The ongoing crisis in Syria shows the dilemmas faced by humanitarian agencies and their “persistent deficiencies in response” said the Guardian in an editorial on Tuesday, urging the international community to learn lessons from Sri Lanka.

“In November 2012, an internal report into the shortcomings of the United Nations in the final stages of the war in Sri Lanka urged: never again,” said the Guardian. “The secretary general embraced it, speaking frankly about the UN’s failure to meet its responsibilities and the need to learn lessons.”
Working in Syria has led to humanitarian organisations making “difficult choices” it continued, but added the United Nation’s decisions “are of deep concern to many within the organisation as well as outside it”.

“It is worth considering the precedents again,” it said. 
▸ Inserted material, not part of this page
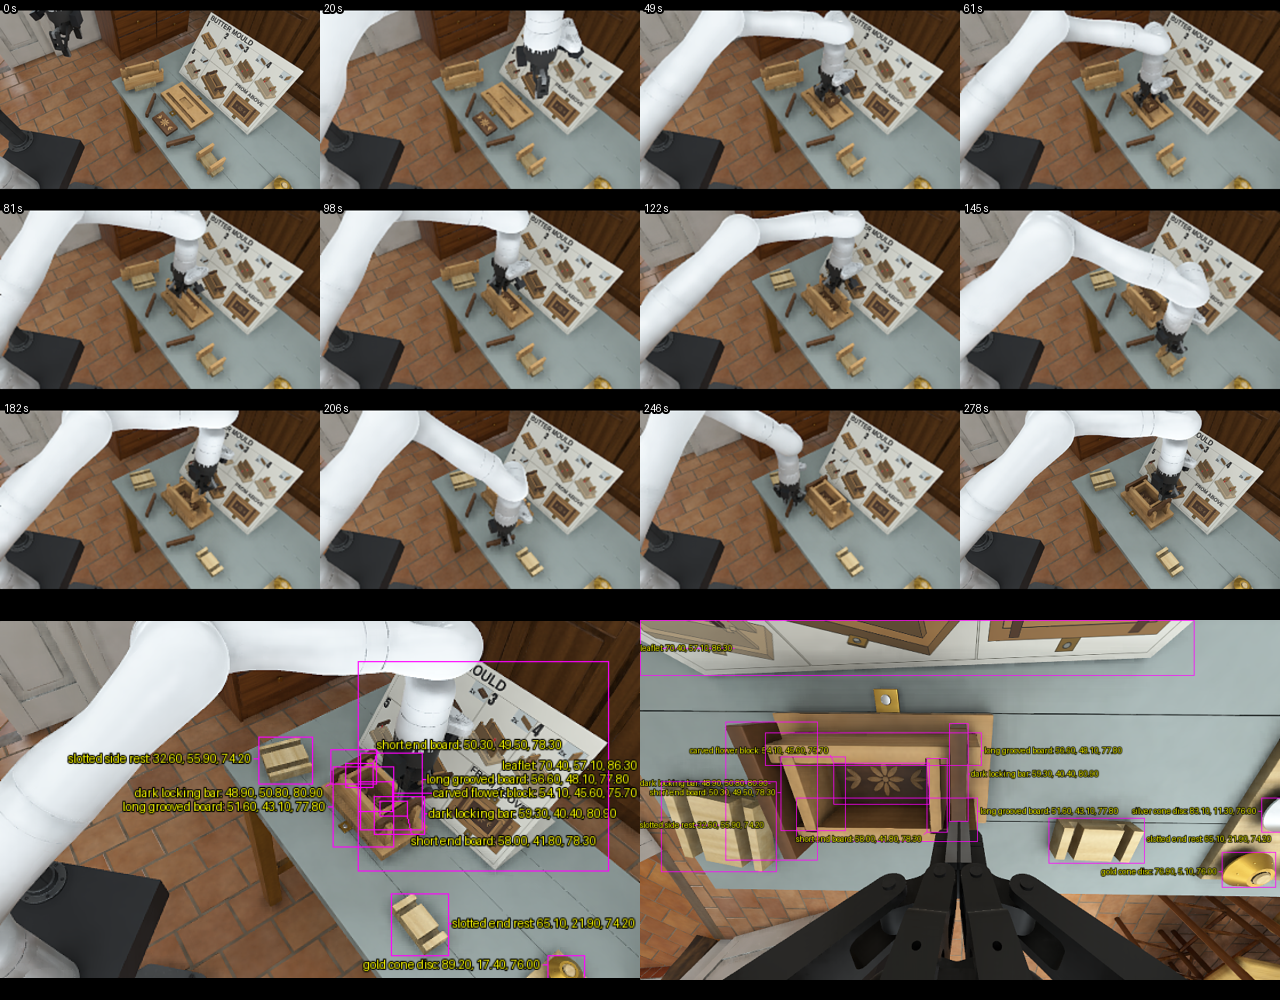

“The 2012 Sri Lanka review found that the UN had failed to adequately confront the government over its obstructions to humanitarian assistance. Thousands died from inadequate medical care and lack of food. In at least one instance, the report noted, the expectation that the UN would not confront the government may have influenced the latter’s actions.”

“The UN now faces calls for an independent inquiry into its actions. Such a review would be valuable. But the record shows that asking the right questions and drawing the appropriate conclusions are one thing; putting them into action is the much harder but more important task.”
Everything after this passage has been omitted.